Dicho apelotonamiento de edificios conserva una trama residual que recuerda
vagamente a la ciudad que llevó ese nombre, pero el elemento ordenador
elemental no son las avenidas o las plazas, sino los ejes viarios rápidos que
conectan a los habitantes con sus siete centros comerciales, sus cuatro o cinco
campos de golf y sus diversas zonas de ocio, vigilados por los nuevos edificios
emblemáticos, las imponentes moles de veinte o treinta pisos de altura. Se
calcula un centro por cada setenta mil consumidores potenciales. Alicante está
estructurado en torno a la ronda y a las carreteras de Murcia, Elx, Ibi, Alcoi
y Valencia, segmentándose en función siete centros comerciales, que sin contar
los de la playa de San Juan son: el Corte Inglés, el Boulevard Plaza (en la
estación de ferrocarril), el Gran Vía (en el norte de la ciudad), el Puerta de
Alicante (en el Polígono de Babel), el Panoramis (en el puerto), el parque
Vistahermosa (al este) y el Playa Mar 2/Alcampo, en La Goteta, justo encima del
que fue “Campo de los Almendros”, donde en abril de 1939 se hacinaron sin que
ninguna placa lo recuerde veinte mil presos republicanos. La conurbación
Alacant- Mutxamel- Sant Vicent- Sant Joan- Campello cuenta en la actualidad con
unos 430.000 habitantes, los que sumados a la conurbación cercana de
Elda-Elx-Santa Pola daría un área metropolitana de más de 700.000, todavía
insuficiente para pesar en la red de poder de la globalización, que exige
empaquetamientos de millón y medio de personas para las economías terciarias
viables. En efecto, su peso en la decisión regional todavía es poco. Solamente
ubica 25 de las primeras quinientas empresas valencianas, lo que significa que
su clase dirigente no pinta casi nada. En realidad no es siquiera una clase, no
se trata verdaderamente una elite; son sólo de un puñado de empresarios
depredadores, funcionarios mediocres y políticos arribistas que no parecen
albergar otro proyecto que el de convertir la conurbación en una periferia
dormitorio de Madrid gracias al AVE que no acaba de llegar. No son responsables
más que de seguir la dirección fijada desde hace tiempo, aquella que convertía
a las ciudades en supermercados donde solamente se oía el discurso de la
mercancía. Sus antecesores rediseñaron Alicante e impusieron a sus moradores un
uso determinado del tiempo y del espacio, organizando su existencia en el
aislamiento y la desposesión, a la que ellos han añadido el consumismo. Pues la
ambientación urbana actual no permite otro uso social de lo que impropiamente
llamamos ciudad que el trabajo embrutecedor, el consumo desaforado, el ocio
industrial y la movilidad motorizada. ¿Cómo hemos llegado hasta aquí? ¿Cuáles
fueron los polvos que trajeron este lodo? Remontémonos al pasado franquista
alicantino para observar después la evolución de la ciudad durante la transición
del desarrollismo nacional al presente de la globalización.
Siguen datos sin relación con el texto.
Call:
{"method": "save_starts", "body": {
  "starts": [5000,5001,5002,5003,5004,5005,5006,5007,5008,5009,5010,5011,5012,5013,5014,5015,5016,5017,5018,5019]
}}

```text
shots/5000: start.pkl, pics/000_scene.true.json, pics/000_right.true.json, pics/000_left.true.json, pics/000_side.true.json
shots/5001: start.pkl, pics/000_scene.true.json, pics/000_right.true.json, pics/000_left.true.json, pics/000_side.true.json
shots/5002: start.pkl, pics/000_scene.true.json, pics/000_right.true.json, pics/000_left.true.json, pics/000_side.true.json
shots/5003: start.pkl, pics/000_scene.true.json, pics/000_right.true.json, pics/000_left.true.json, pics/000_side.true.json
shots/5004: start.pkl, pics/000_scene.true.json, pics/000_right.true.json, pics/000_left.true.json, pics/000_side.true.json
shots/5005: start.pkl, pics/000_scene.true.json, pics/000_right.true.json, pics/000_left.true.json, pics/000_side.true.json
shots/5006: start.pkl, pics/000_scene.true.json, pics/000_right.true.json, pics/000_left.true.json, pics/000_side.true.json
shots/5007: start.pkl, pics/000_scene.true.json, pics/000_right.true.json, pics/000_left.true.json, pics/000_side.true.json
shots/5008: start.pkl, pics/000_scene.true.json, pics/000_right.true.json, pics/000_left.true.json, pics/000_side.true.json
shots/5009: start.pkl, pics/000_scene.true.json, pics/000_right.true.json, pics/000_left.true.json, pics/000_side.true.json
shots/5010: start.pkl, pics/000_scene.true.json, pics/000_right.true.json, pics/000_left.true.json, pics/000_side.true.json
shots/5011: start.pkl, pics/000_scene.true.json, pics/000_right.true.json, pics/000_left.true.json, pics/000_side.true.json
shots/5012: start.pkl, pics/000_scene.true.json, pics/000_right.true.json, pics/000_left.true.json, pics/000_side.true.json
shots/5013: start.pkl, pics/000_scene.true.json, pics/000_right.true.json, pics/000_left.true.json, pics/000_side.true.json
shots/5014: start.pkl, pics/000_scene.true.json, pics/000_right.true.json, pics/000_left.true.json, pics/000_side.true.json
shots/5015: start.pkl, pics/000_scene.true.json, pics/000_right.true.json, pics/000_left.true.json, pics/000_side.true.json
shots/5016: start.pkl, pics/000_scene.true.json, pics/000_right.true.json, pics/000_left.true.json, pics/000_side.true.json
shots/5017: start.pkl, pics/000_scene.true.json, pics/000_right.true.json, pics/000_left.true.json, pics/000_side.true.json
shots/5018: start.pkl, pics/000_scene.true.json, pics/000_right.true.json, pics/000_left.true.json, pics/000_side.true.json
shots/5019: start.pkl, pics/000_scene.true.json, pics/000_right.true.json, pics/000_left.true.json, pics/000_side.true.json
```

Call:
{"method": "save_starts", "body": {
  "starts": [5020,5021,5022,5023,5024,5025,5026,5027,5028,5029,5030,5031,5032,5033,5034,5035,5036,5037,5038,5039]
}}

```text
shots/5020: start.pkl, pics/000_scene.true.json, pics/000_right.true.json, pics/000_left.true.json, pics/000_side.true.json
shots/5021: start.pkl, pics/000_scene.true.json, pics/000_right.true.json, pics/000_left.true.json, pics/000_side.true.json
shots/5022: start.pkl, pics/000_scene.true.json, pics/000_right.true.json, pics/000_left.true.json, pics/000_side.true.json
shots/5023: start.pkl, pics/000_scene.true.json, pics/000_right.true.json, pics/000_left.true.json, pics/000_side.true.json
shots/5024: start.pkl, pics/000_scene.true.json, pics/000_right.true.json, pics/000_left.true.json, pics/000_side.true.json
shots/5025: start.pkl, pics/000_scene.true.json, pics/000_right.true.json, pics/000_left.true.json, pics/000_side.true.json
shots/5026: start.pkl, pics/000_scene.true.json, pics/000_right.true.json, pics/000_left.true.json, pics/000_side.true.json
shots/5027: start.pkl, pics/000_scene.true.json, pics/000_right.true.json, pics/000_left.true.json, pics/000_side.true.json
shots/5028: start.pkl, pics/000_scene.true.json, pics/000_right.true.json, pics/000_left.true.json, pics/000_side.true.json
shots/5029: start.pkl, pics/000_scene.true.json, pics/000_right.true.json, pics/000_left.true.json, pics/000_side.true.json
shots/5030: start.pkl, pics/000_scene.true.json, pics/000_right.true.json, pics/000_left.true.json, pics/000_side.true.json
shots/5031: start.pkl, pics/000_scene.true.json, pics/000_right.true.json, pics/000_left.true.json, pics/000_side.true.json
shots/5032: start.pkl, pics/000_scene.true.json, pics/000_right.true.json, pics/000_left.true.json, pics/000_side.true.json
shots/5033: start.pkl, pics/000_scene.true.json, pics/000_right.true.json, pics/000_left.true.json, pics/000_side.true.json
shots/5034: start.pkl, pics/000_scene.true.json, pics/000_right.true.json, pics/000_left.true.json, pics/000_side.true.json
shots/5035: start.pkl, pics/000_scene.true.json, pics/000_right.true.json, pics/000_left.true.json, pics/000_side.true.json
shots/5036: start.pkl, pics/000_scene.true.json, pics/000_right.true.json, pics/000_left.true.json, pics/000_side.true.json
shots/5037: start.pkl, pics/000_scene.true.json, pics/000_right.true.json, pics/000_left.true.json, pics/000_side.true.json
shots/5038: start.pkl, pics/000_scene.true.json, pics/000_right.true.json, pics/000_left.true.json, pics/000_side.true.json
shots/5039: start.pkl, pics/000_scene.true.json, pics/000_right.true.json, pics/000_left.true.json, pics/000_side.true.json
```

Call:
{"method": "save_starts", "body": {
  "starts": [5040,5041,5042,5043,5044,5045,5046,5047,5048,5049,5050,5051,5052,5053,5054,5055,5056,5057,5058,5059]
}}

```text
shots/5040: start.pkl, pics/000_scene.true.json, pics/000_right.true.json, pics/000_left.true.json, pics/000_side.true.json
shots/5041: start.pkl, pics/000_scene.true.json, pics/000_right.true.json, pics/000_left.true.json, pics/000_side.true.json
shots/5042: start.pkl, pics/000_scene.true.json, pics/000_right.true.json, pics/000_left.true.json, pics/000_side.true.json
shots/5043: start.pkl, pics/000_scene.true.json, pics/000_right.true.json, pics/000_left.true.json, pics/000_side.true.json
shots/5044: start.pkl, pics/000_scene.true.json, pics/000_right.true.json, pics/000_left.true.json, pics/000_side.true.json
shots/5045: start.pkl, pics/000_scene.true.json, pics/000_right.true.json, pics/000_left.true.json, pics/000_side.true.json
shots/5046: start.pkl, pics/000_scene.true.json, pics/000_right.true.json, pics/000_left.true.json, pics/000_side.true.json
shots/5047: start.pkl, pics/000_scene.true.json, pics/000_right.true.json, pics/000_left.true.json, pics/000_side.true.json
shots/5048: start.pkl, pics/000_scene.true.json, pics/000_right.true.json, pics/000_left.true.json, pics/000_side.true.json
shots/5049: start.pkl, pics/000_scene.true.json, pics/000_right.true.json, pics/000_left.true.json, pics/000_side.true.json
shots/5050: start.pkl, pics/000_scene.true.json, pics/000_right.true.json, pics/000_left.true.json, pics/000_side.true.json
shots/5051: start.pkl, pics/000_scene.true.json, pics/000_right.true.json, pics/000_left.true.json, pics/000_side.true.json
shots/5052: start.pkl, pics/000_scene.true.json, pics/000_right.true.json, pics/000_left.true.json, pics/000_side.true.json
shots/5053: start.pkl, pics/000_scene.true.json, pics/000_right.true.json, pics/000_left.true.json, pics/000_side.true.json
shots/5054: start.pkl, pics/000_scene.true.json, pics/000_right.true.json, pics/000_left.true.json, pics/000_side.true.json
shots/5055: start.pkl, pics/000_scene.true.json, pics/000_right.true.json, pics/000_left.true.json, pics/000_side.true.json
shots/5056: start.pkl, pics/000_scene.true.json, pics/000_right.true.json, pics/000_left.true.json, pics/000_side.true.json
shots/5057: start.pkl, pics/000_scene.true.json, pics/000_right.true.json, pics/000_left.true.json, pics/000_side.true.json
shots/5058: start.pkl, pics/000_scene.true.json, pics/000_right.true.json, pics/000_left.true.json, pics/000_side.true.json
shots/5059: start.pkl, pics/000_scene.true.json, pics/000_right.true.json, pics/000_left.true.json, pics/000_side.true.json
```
En tiempos de la República el Alicante obrero constituía un área
compacta muy concreta: la comprendida por el casco antiguo y las barriadas de
San Antón, Las Carolinas, el Pla y el Raval Roig. De allí salieron la columna
“España Libre” y el batallón “Alicante Rojo” para defender Madrid, y, sobre
todo, de allí salió Maroto con sus centurias proletarias a liberar Granada. El
grado de sindicación era alto; Alicante constituía la federación local de
sindicatos únicos más numerosa de la “regional levantina” después de la de
Valencia, y por delante de otras con tradición como las de Alcoy y Elda. Todo
acabó aquel fatídico 1 de abril de 1939, cuando todo Alicante se transformó en
cárcel.
Maroto, que había representado a los trabajadores alicantinos en el
Congreso de Zaragoza, al final de la guerra civil fue preso en una de las casas
del Pla del Bon Repós. Poco a poco el orden franquista reinó en la ciudad y a
la burguesía republicana sucedió una clase compuesta por oligarcas católicos y
funcionarios fascistas encargada de disipar los humos del viejo proletariado
vencido e impedir la amalgama con el nuevo. Alicante mantuvo un crecimiento
sostenido durante los años cuarenta y cincuenta, lo que determinó una constante
llegada de campesinos del sudeste en busca de la subsistencia que no hallaban
en sus pueblos. Quienes dirigían la ciudad dieron luz verde a una serie de
proyectos caracterizados por una ausencia total de ordenación y planeamiento,
destinados más que a la acogida, al confinamiento de población obrera. Los
nuevos bloques de minúsculos y deprimentes pisos hechos con material pésimo,
eran levantados sin conexión unos con otros, lejos de la ciudad, ajenos a la
trama urbana, sin servicios de transporte ni de recogida de basuras, a menudo
sin alcantarillado y casi sin agua (Alicante tuvo serios problemas de escasez
en la década de los cincuenta). Así nacieron para albergar la miseria y
disimularla más de veinte “entidades singulares de población”, como Ciudad de
Asís, núcleo de San Gabriel, grupo José Antonio en Benalúa, Los Ángeles, San
Agustín, las mil viviendas del patronato Francisco Franco, grupo La Paz,
Tómbola, Divina Pastora y Rabasa. Mención especial merece La Cooperativa de
Casas Baratas que construyó en 1960 la “Ciudad Jardín”, denominación harto
impropia, pues no tenía nada que ver con las ideas de Ebenezer Howard, aquel
gran soñador anarquista, sino con las prosaicas realizaciones republicanas de
vivienda social. Las ínfimas condiciones de entonces impedían a los
trabajadores el menor ahorro y, por lo tanto, el pago de las cuotas de
cualquier cooperativa, por lo que Ciudad Jardín devino un islote periférico de
la incipiente clase media. A finales de los cincuenta, las autoridades franquistas,
presionadas por un intenso movimiento migratorio, continuaron con la tónica
constructiva precedente. Aunque en 1958 fue aprobado un Plan General de
Ordenación Urbana, el primero con ese nombre, las ordenanzas municipales de
edificación por las que se desarrollaban las normas del plan no lo fueron hasta
1967, momento en que éste era revisado para asegurar la continuidad de la
anarquía urbanizadora que había gobernado hasta entonces. Alicante era un coto
privado de los constructores y tan escandaloso resultó su proceder que en 1964
provocó un contencioso con el Colegio de Arquitectos de Valencia; la corrupción
se institucionalizó, pero hubo que esperar a 1969 para que alguien de dentro
denunciara el primer caso conocido, la entrega de 750.000 pts a un concejal.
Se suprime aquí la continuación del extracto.